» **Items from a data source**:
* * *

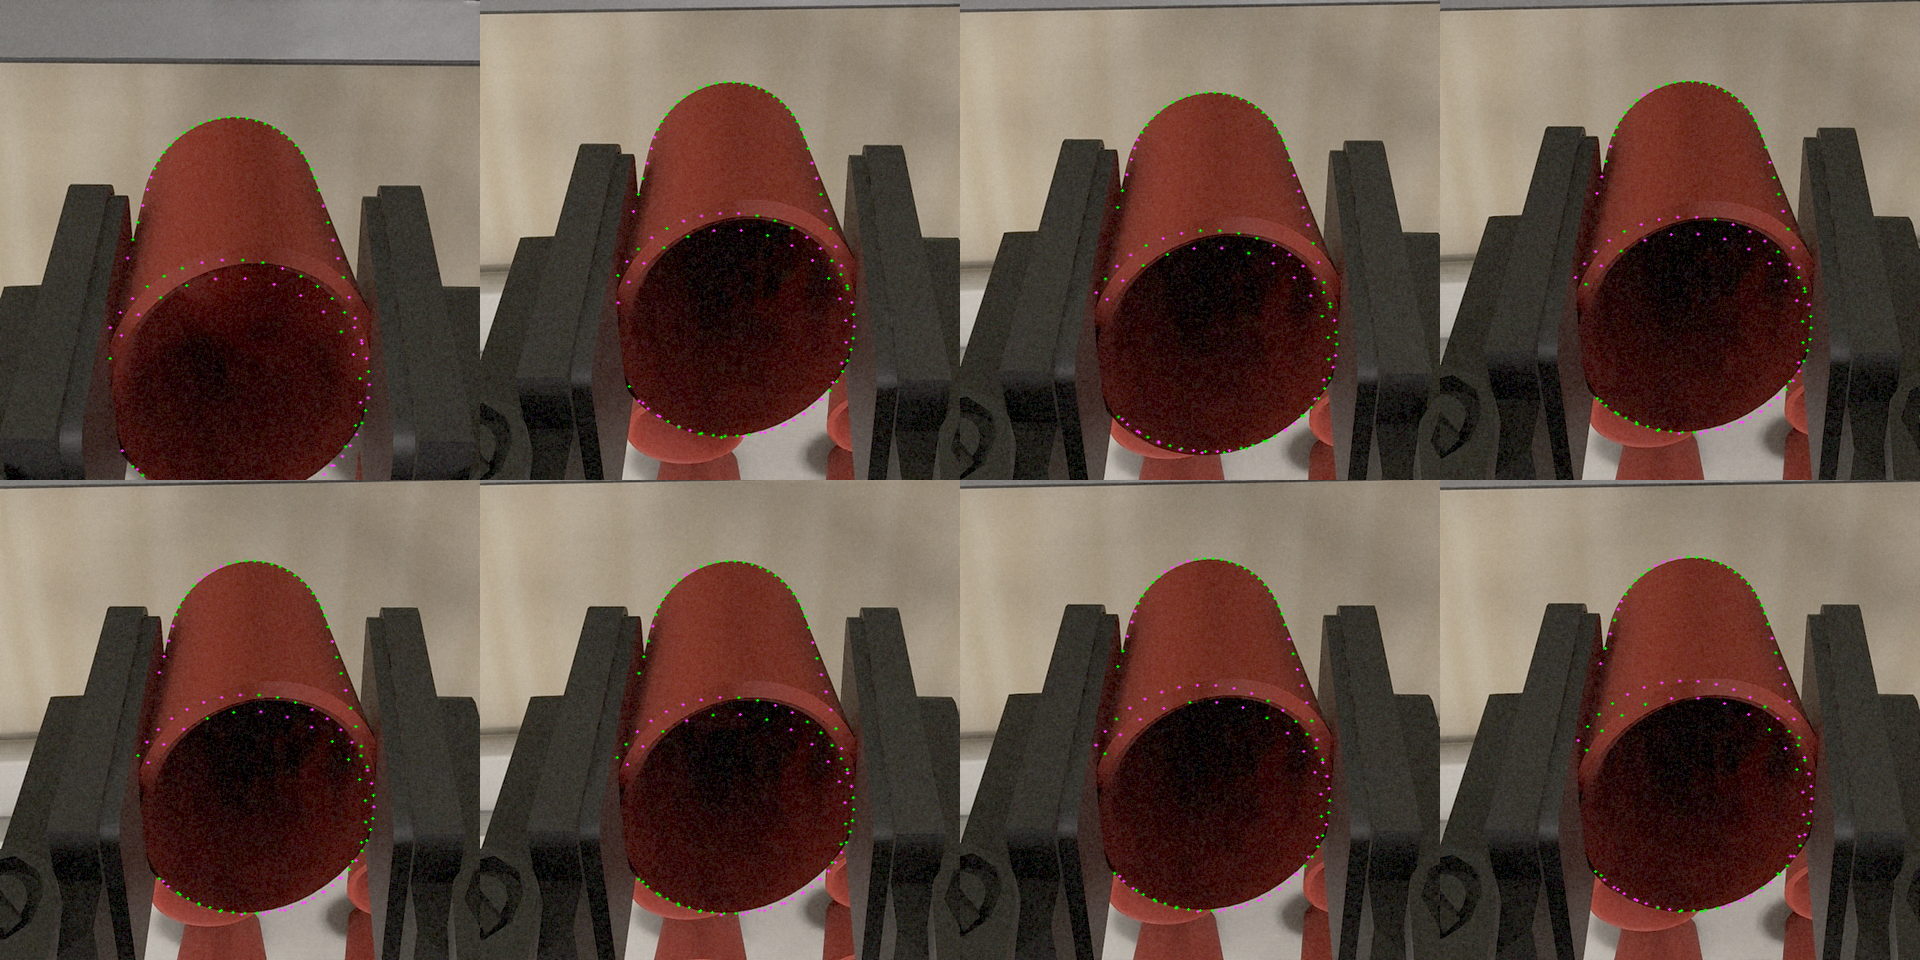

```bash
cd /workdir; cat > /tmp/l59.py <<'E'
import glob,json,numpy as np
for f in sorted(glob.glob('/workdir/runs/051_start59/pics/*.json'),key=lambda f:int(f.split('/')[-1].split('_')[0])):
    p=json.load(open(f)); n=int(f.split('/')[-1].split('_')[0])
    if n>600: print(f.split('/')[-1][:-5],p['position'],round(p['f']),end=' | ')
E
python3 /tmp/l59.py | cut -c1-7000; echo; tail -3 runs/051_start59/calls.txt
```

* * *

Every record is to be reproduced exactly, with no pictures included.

```bash
cd /workdir; cat > /tmp/l59.py <<'E'
import glob,json,numpy as np
for f in sorted(glob.glob('/workdir/runs/051_start59/pics/*.json'),key=lambda f:int(f.split('/')[-1].split('_')[0])):
    p=json.load(open(f)); n=int(f.split('/')[-1].split('_')[0])
    if n>600: print(f.split('/')[-1][:-5],p['position'],round(p['f']),end=' | ')
E
python3 /tmp/l59.py | cut -c1-7000; echo; tail -3 runs/051_start59/calls.txt
```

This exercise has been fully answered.